Observation data Epoch J2000 Equinox ICRS
- Constellation: Sculptor
- Right ascension: 23^{h} 59^{m} 36.07119^{s}
- Declination: −35° 01′ 52.9236″
- Apparent magnitude (V): 9.87
- Right ascension: 23^{h} 59^{m} 36.12827^{s}
- Declination: −35° 01′ 57.3448″
- Apparent magnitude (V): 9.87

Characteristics

WASP-8A
- Evolutionary stage: main sequence
- Spectral type: G8V

WASP-8B
- Evolutionary stage: main sequence
- Spectral type: M

Astrometry

A
- Radial velocity (R_{v}): −1.38±0.26 km/s
- Proper motion (μ): RA: +109.752 mas/yr Dec.: +7.615 mas/yr
- Parallax (π): 11.1052±0.0175 mas
- Distance: 293.7 ± 0.5 ly (90.0 ± 0.1 pc)

B
- Radial velocity (R_{v}): −1.38±0.26 km/s
- Proper motion (μ): RA: +110.322 mas/yr Dec.: +5.448 mas/yr
- Parallax (π): 11.1038±0.0197 mas
- Distance: 293.7 ± 0.5 ly (90.1 ± 0.2 pc)

Orbit
- Semi-major axis (a): 449+396 −162 au
- Eccentricity (e): 0.52+0.41 −0.36
- Inclination (i): 94+6.5 −1.2°
- Longitude of the node (Ω): 173+175 −9.1°
- Argument of periastron (ω) (secondary): 172+150 −109°

Details

WASP-8A
- Mass: 1.093±0.024 M_{☉}
- Radius: 0.976±0.020 R_{☉}
- Luminosity: 0.79 L_{☉}
- Surface gravity (log g): 4.498±0.018 cgs
- Temperature: 5600±80 K
- Metallicity [Fe/H]: 0.29±0.03 dex
- Rotational velocity (v sin i): 1.90±0.05 km/s
- Age: 0.3+0.9 −0.1 Gyr

WASP-8B
- Mass: 0.53±0.02 M_{☉}
- Temperature: 3758+47 −43 K
- Other designations: CD−35 16019, CPD−35 9465, SAO 214901, PPM 304426, WDS J23596-3502A, TOI-191, TIC 183532609, WASP-8, TYC 7522-505-1, 2MASS J23593607-3501530

Database references
- SIMBAD: A
- Exoplanet Archive: data

= WASP-8 =

Star in the constellation of Sculptor

WASP-8 is a binary star system 294 ly away. The star system is much younger than the Sun at 300 million to 1.2 billion years age, and is heavily enriched in heavy elements, having nearly twice the concentration of iron compared to the Sun.

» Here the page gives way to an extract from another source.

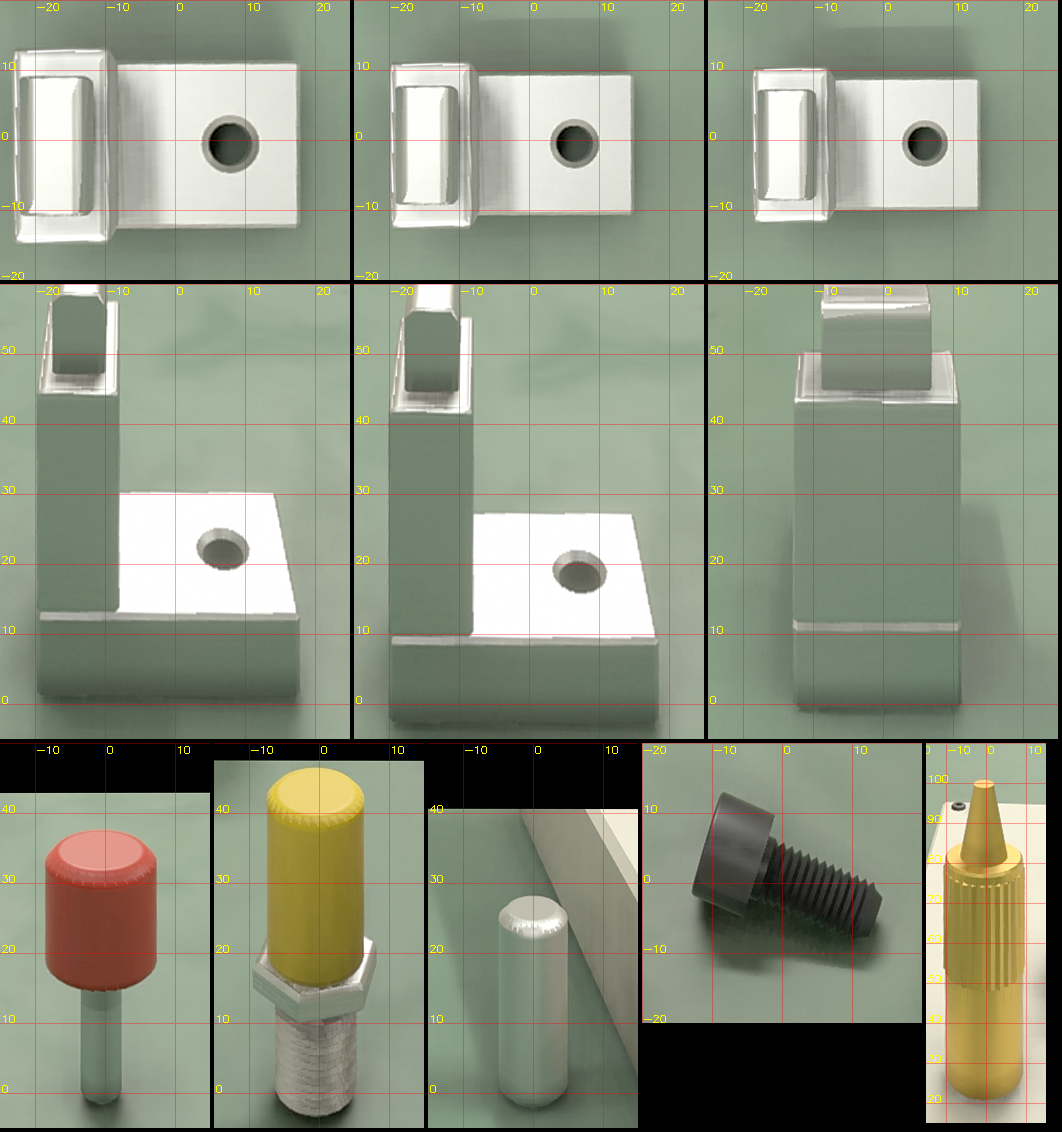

The primary, WASP-8A, is a magnitude 9.9 main-sequence yellow dwarf star. It is reported to be a G-type star with a temperature of 5600 K and has a mass 1.093, a radius 0.976 and a luminosity of 0.79 times that of the Sun. There is a companion star WASP-8B located 4.5 arcseconds away with the same proper motion, indicating a stellar binary system. The binarity was confirmed in 2020. The axis orientation of the primary star is uncertain, but it is close to pointing one of the poles to the Earth.

==Planetary system==
The primary star is orbited by two known exoplanets, designated WASP-8b and WASP-8c. WASP-8b was discovered in 2010 by the astronomical transit method and was catalogued as part of the SuperWASP mission. WASP-8c was discovered in late 2013 with the radial velocity method. Its properties were revised in a 2026 study incorporating astrometry; it is farther from the star and more massive than previously estimated, large enough to be a brown dwarf. The orbits of WASP-8b & c, and the companion star WASP-8B, are nearly coplanar, but misaligned with the primary star's rotation.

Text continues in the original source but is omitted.